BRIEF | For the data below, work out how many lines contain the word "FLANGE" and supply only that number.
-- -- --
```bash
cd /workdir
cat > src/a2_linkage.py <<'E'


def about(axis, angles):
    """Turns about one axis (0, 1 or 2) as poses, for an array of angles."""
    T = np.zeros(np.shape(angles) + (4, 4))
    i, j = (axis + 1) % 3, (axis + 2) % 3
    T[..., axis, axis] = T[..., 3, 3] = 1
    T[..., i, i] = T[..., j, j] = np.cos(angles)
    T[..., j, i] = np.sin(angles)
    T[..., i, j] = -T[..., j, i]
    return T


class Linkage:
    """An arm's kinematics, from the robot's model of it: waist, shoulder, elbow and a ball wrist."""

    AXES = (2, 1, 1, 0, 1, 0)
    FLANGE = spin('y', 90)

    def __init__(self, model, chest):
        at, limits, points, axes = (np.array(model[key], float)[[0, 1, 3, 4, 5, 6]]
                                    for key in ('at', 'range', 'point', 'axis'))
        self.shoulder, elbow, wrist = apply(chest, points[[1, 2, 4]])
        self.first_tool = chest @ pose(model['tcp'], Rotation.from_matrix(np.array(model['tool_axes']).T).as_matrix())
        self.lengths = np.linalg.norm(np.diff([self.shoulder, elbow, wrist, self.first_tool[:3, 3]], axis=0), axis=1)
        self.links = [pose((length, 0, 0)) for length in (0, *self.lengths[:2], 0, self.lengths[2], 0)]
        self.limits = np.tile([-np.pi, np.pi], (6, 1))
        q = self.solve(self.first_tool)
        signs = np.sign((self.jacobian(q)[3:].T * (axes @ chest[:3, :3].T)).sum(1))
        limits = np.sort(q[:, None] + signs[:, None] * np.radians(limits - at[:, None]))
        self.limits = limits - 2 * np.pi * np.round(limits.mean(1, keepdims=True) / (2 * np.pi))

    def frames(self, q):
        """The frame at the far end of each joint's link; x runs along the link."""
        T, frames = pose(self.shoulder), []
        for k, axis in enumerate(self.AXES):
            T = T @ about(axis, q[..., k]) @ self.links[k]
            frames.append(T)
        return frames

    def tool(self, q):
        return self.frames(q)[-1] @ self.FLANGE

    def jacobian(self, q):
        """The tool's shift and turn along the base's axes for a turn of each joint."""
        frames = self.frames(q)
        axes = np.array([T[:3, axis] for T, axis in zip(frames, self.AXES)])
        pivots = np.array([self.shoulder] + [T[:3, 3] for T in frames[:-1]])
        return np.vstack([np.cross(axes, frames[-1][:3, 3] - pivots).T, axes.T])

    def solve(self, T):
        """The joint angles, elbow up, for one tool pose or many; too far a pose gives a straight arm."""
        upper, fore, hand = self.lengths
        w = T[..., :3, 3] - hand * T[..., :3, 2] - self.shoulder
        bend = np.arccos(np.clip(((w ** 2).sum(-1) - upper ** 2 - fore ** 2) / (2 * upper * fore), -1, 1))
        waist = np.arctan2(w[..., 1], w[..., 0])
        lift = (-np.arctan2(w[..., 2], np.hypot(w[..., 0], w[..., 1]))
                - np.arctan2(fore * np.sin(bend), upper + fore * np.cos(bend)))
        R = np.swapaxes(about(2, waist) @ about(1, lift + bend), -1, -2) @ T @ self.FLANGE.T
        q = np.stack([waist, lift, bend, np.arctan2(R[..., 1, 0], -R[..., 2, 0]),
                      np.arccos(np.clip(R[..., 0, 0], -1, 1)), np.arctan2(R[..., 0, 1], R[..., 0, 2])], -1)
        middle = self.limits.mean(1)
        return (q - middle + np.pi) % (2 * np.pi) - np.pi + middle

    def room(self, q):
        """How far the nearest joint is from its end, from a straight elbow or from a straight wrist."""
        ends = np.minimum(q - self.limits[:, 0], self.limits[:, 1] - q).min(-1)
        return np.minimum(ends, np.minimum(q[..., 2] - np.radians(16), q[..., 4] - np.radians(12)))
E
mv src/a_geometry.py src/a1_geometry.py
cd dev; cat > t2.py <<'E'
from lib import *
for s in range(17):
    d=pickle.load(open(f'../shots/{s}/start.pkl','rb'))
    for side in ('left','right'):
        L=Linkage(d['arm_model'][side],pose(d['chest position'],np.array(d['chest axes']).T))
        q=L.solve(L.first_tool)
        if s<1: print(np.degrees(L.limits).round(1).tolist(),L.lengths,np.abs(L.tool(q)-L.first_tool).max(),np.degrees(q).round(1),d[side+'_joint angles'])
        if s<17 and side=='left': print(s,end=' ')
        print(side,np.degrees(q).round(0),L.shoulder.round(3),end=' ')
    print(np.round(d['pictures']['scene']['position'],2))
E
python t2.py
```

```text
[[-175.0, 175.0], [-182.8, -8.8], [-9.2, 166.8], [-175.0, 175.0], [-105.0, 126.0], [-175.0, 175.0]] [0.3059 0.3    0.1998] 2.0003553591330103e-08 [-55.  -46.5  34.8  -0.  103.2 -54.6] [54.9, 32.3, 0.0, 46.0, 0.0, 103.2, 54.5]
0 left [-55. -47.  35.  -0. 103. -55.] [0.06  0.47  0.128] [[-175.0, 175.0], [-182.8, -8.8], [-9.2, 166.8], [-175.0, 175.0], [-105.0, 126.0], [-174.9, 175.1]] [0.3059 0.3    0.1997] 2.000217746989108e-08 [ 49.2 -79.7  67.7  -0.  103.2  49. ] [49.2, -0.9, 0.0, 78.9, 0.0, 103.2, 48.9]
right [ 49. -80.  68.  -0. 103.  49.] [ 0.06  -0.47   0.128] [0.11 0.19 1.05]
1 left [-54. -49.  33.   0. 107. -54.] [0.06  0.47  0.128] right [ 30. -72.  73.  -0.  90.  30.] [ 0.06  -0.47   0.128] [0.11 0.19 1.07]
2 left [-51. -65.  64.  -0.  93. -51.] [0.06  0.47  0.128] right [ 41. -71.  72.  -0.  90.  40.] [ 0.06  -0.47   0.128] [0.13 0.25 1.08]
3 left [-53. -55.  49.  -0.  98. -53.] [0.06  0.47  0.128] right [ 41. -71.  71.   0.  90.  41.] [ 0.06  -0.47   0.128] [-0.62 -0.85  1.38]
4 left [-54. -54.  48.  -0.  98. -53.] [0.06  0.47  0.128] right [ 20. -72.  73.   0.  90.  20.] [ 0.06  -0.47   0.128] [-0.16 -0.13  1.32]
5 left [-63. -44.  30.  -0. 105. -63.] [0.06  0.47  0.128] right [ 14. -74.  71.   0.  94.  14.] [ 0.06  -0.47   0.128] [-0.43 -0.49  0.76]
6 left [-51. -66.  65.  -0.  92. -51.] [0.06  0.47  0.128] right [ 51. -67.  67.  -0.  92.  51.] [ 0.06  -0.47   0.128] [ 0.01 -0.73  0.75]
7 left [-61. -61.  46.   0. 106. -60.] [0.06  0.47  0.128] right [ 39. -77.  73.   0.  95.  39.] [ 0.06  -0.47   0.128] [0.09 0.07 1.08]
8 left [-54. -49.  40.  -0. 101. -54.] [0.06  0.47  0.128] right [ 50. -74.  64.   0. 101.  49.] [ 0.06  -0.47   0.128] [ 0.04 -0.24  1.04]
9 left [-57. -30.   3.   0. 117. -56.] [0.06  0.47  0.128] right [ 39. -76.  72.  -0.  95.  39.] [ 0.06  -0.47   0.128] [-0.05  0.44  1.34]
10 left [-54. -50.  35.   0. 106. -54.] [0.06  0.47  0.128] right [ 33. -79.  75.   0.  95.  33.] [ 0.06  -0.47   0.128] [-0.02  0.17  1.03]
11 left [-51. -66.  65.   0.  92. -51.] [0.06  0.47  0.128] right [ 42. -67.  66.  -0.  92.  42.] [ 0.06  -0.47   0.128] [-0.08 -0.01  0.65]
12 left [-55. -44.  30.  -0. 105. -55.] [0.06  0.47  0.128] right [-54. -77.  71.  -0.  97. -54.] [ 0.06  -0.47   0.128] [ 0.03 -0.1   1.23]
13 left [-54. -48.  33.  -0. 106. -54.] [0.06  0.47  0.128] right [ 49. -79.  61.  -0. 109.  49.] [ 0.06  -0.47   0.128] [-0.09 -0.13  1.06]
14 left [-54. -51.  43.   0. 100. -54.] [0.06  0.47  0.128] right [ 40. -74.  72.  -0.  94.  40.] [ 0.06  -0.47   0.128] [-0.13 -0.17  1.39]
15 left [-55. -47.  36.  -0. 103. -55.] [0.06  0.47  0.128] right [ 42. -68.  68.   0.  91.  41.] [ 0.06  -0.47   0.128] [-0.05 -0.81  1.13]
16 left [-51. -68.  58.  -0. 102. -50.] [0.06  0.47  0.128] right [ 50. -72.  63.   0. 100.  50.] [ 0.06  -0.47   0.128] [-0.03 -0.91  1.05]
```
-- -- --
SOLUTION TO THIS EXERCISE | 3